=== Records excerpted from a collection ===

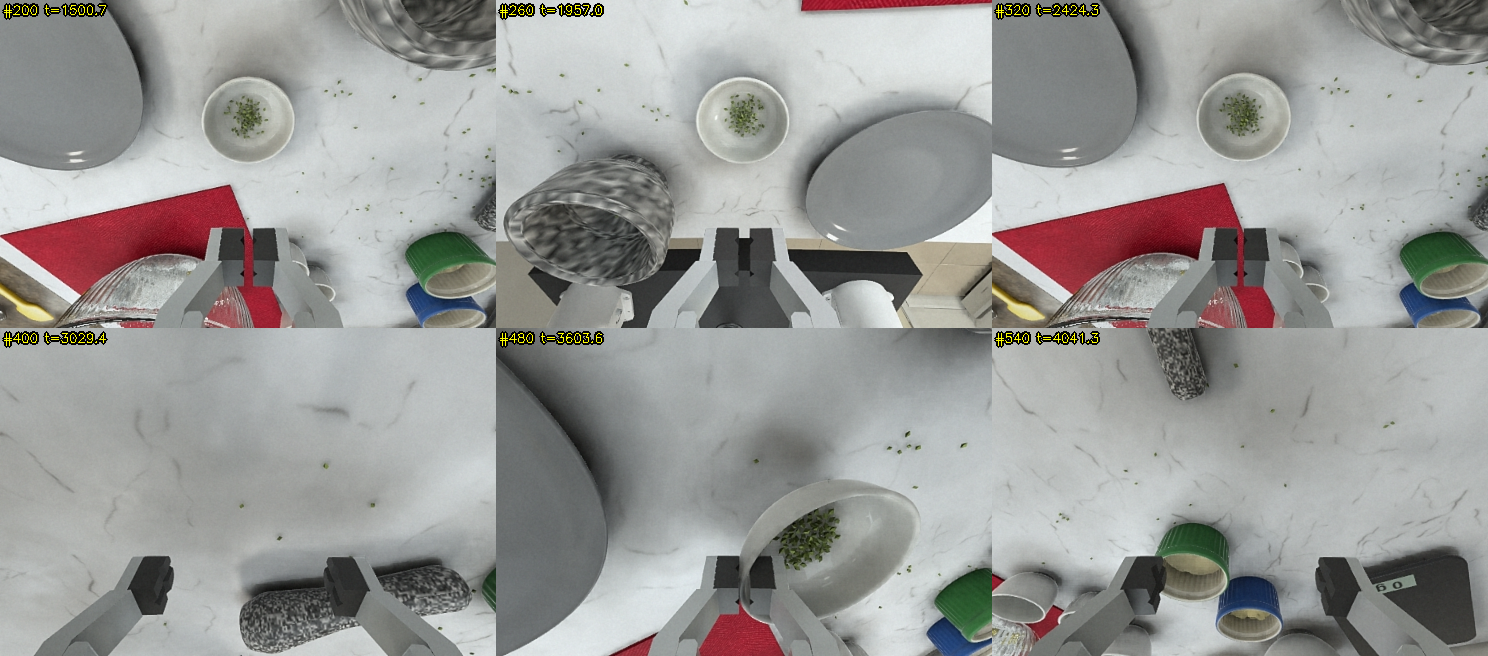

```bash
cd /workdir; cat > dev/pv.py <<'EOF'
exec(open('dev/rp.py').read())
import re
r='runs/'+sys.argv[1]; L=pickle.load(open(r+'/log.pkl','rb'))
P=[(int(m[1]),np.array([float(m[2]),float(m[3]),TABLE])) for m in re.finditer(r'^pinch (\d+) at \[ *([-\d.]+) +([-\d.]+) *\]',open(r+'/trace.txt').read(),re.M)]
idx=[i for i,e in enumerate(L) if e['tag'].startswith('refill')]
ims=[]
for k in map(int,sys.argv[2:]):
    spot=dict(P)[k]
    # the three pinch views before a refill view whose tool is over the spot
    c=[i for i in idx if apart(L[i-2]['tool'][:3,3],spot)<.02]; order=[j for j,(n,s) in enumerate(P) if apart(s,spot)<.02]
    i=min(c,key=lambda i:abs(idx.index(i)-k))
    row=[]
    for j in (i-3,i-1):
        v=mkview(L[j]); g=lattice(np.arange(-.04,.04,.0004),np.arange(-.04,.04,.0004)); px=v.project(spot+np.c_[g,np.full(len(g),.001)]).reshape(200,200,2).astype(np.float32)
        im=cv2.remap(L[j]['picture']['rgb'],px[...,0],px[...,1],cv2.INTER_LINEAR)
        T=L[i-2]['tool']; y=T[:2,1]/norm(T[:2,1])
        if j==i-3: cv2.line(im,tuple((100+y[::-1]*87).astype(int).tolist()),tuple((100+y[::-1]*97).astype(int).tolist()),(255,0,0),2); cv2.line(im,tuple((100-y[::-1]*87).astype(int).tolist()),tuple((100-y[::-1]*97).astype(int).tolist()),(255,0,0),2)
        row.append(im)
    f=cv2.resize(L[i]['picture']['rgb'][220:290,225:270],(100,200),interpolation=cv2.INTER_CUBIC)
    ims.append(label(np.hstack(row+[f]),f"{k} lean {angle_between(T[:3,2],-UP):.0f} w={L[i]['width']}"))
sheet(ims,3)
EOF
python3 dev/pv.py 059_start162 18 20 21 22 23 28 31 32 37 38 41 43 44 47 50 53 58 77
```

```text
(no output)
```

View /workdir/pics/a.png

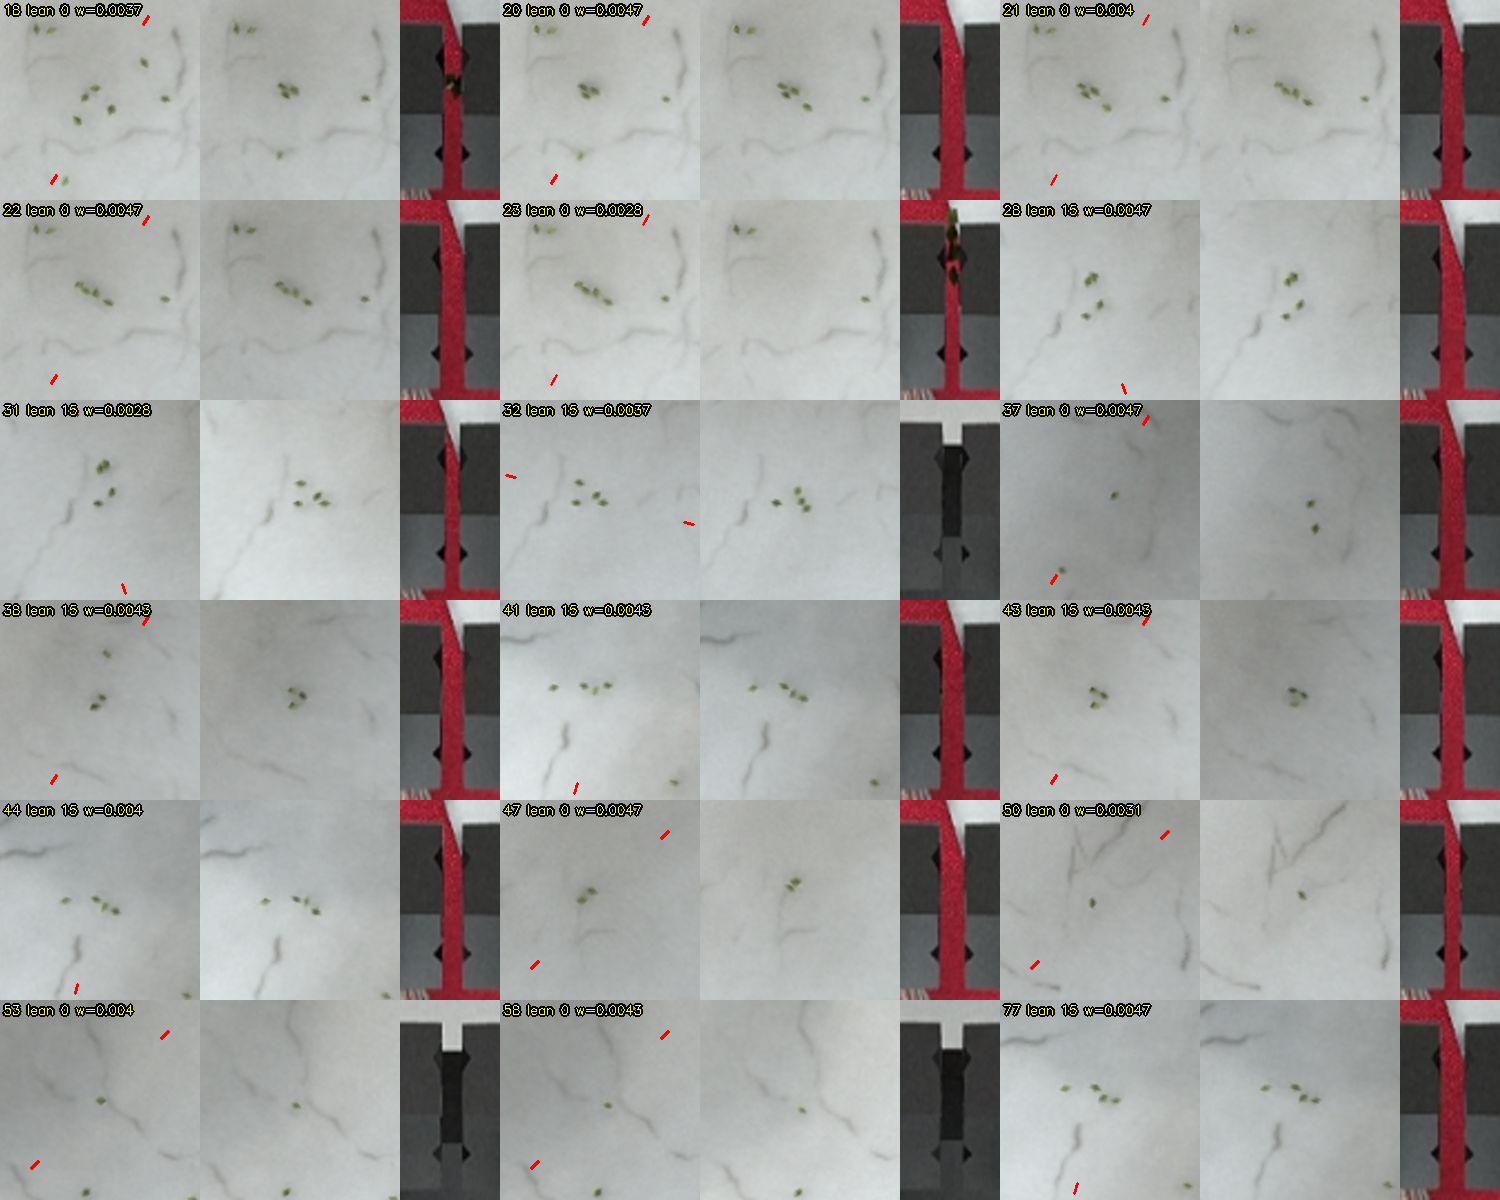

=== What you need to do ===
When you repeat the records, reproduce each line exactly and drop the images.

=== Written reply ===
```bash
cd /workdir; cat > dev/pv.py <<'EOF'
exec(open('dev/rp.py').read())
import re
r='runs/'+sys.argv[1]; L=pickle.load(open(r+'/log.pkl','rb'))
P=[(int(m[1]),np.array([float(m[2]),float(m[3]),TABLE])) for m in re.finditer(r'^pinch (\d+) at \[ *([-\d.]+) +([-\d.]+) *\]',open(r+'/trace.txt').read(),re.M)]
idx=[i for i,e in enumerate(L) if e['tag'].startswith('refill')]
ims=[]
for k in map(int,sys.argv[2:]):
    spot=dict(P)[k]
    # the three pinch views before a refill view whose tool is over the spot
    c=[i for i in idx if apart(L[i-2]['tool'][:3,3],spot)<.02]; order=[j for j,(n,s) in enumerate(P) if apart(s,spot)<.02]
    i=min(c,key=lambda i:abs(idx.index(i)-k))
    row=[]
    for j in (i-3,i-1):
        v=mkview(L[j]); g=lattice(np.arange(-.04,.04,.0004),np.arange(-.04,.04,.0004)); px=v.project(spot+np.c_[g,np.full(len(g),.001)]).reshape(200,200,2).astype(np.float32)
        im=cv2.remap(L[j]['picture']['rgb'],px[...,0],px[...,1],cv2.INTER_LINEAR)
        T=L[i-2]['tool']; y=T[:2,1]/norm(T[:2,1])
        if j==i-3: cv2.line(im,tuple((100+y[::-1]*87).astype(int).tolist()),tuple((100+y[::-1]*97).astype(int).tolist()),(255,0,0),2); cv2.line(im,tuple((100-y[::-1]*87).astype(int).tolist()),tuple((100-y[::-1]*97).astype(int).tolist()),(255,0,0),2)
        row.append(im)
    f=cv2.resize(L[i]['picture']['rgb'][220:290,225:270],(100,200),interpolation=cv2.INTER_CUBIC)
    ims.append(label(np.hstack(row+[f]),f"{k} lean {angle_between(T[:3,2],-UP):.0f} w={L[i]['width']}"))
sheet(ims,3)
EOF
python3 dev/pv.py 059_start162 18 20 21 22 23 28 31 32 37 38 41 43 44 47 50 53 58 77
```

```text
(no output)
```

View /workdir/pics/a.png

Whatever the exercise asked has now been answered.